Era una mujer de mente fuerte, y dura si tenía que serlo, pero ¿qué podía hacer en aquel momento? No se podía rechazar a aquel muchacho de cara blanca. Afrontando, pues, lo inevitable, esbozó la sonrisa que había practicado para que acudiera con facilidad durante los largos años que había trabajado bocarriba, y le indicó la puerta con un gesto, bajo la atenta mirada de las emocionadas y boquiabiertas putillas.

—¿Quién demonios era ese niño tan raro? —preguntó la doncella puritana que no podía dejar de llorar.

—¡Sois una guarra estúpida! —le respondió la chica que acababa de dejar de atormentar a su compañera con la pluma de cisne—. Ese era Thomas Cale.

La puritana abrió los ojos emocionada de espanto.

—¡Me han dicho que ha regresado de entre los muertos, y que su alma está atrapada en un caldero de carbón!

Ruby Eversoll tal vez no creyera en muertos que vuelven de la tumba ni en almas aprisionadas en los calderos, pero conocía de Cale algunos hechos lo bastante duros para tener miedo.
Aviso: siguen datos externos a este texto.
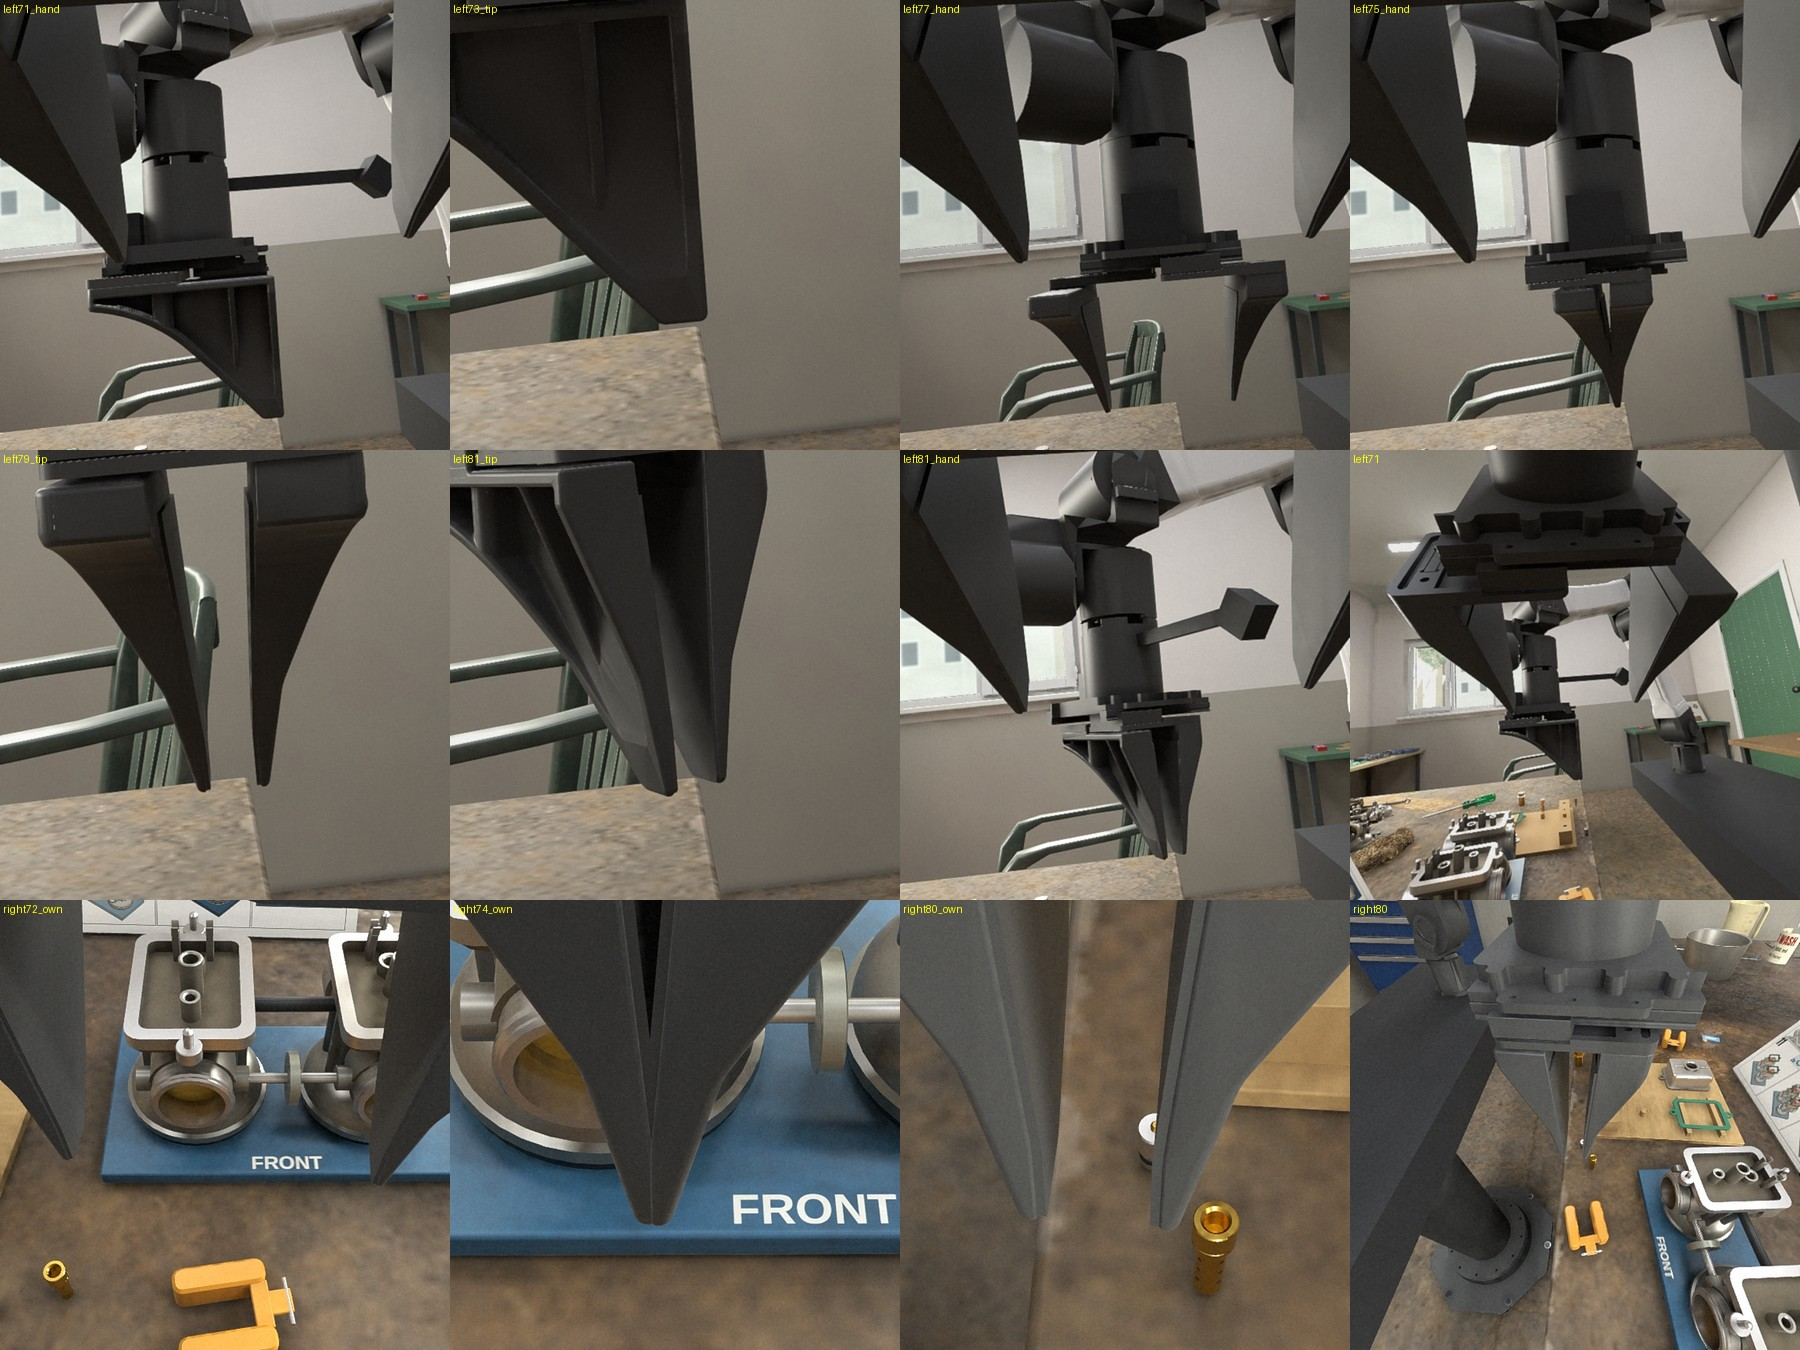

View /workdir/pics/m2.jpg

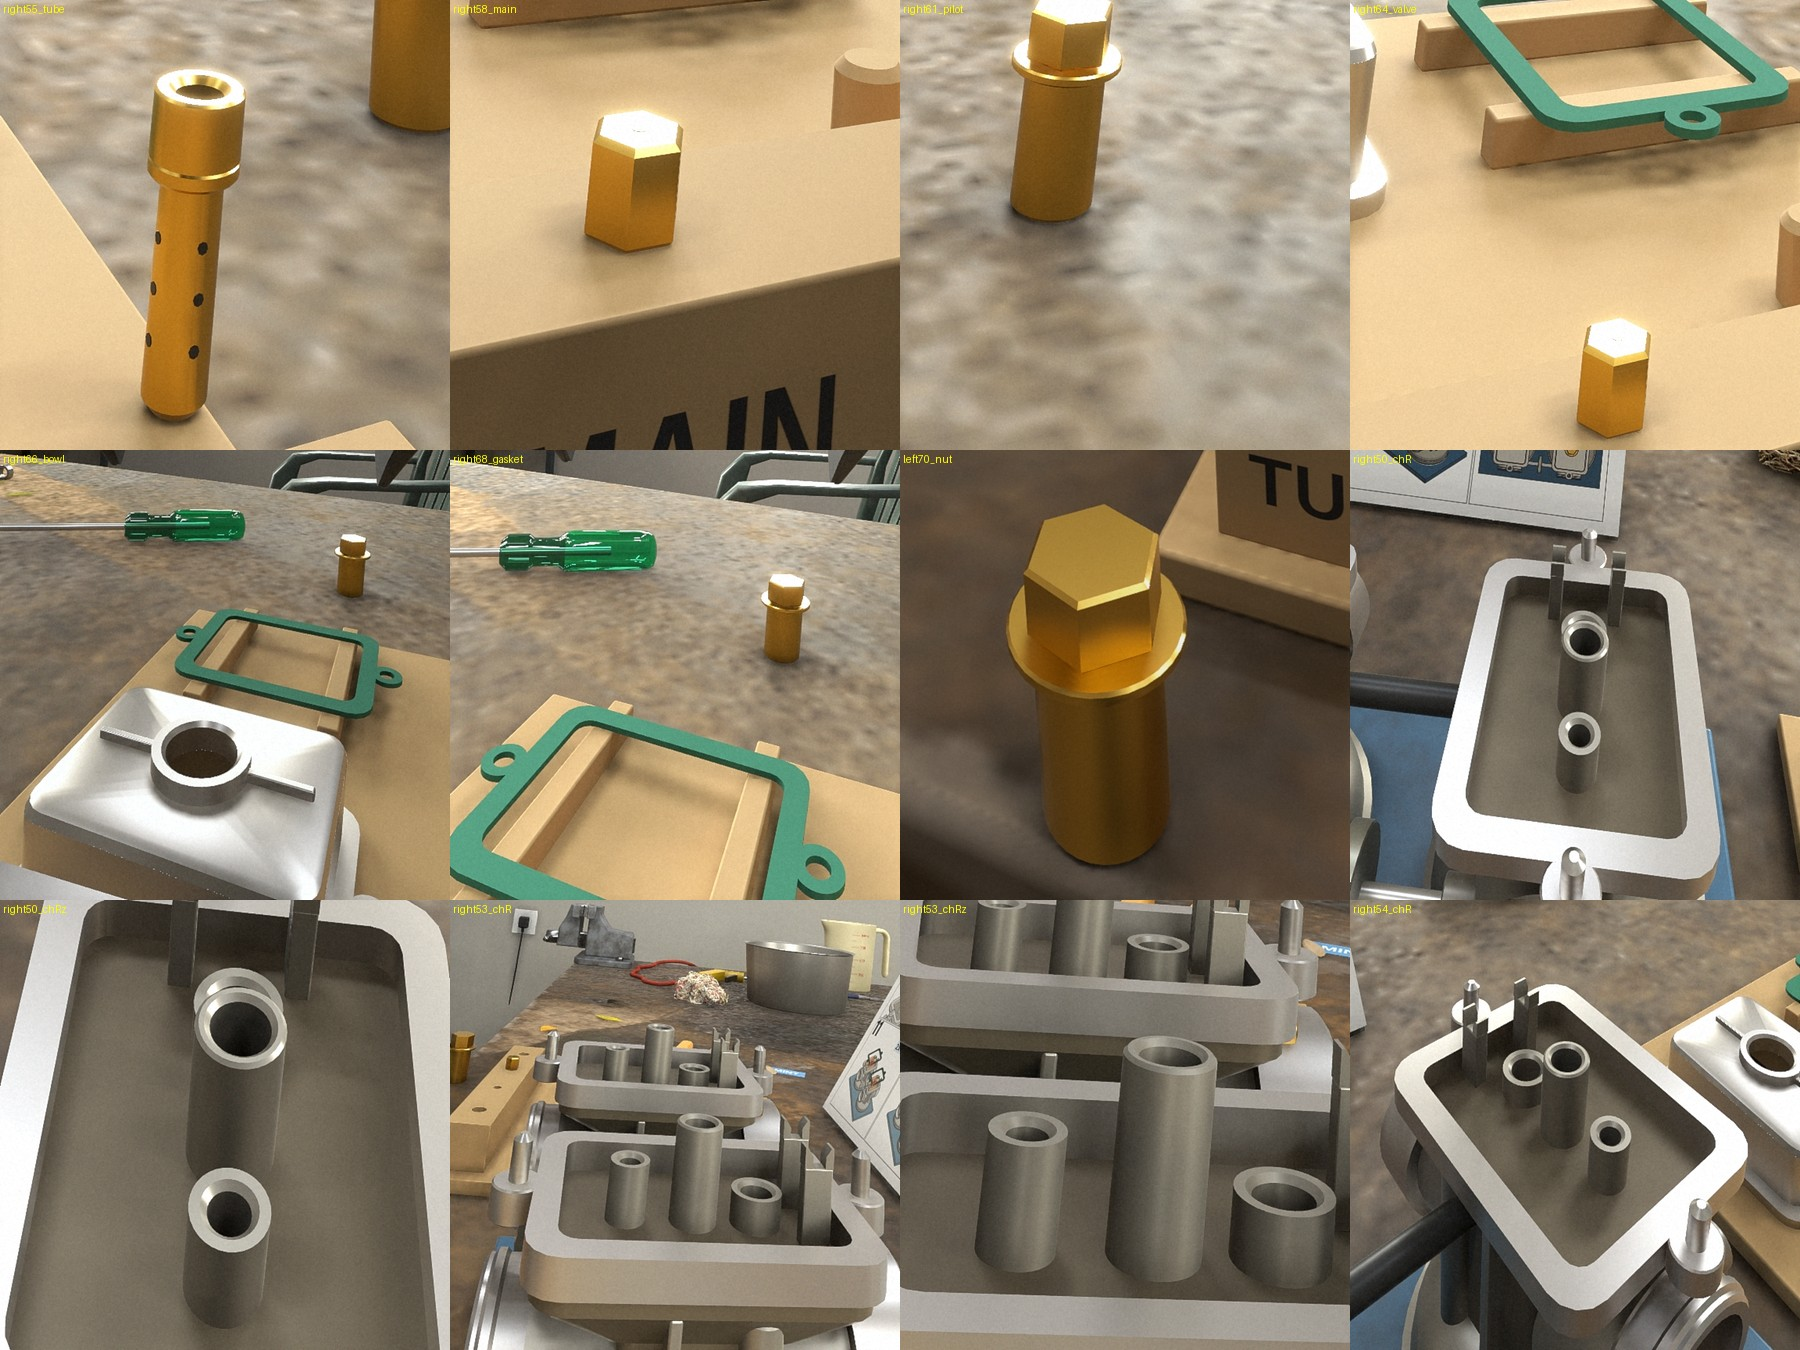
En cierta ocasión ella había pertenecido a Kitty la Liebre, y si bien le encantó conocer la noticia de su muerte junto con lo prolongado y horrible de su agonía, era consciente de qué tipo de ser era el que podía matar a Kitty la Liebre en su propia casa. El hecho de que fuera simplemente un muchacho de aspecto enfermo hacía que todo resultara aún más inquietante. Al abrir la puerta de su apartamento, Ruby Eversoll se dio cuenta de que estaba temblando. Y hacía muchos años que no temblaba de miedo.

Cale se hubiera quedado asombrado de saber lo que sentía Ruby. Si bien no era, tal vez, tan aprensivo como la mayoría de los chicos de quince o dieciséis años lo hubieran sido de hallarse en las mismas circunstancias, aun así estaba nervioso, ligeramente descolocado, ligeramente avergonzado de pagar a alguien para que se acostara con él, pero también conmovido por los placeres extraños que podía proporcionar una mujer tan distinta de Arbell o Artemisia. Al pensar en su último amor, sintió una punzada de algo que tal vez fuera nostalgia, tal vez remordimiento. Pero era todo demasiado confuso, así que trató de olvidarlo y de concentrarse en la escultural Ruby.

—¿Me desvisto? —preguntó Ruby.

—Eh…, sí, por favor.

Su tono no sonaba muy dominante, pero Ruby estaba demasiado nerviosa para darse cuenta.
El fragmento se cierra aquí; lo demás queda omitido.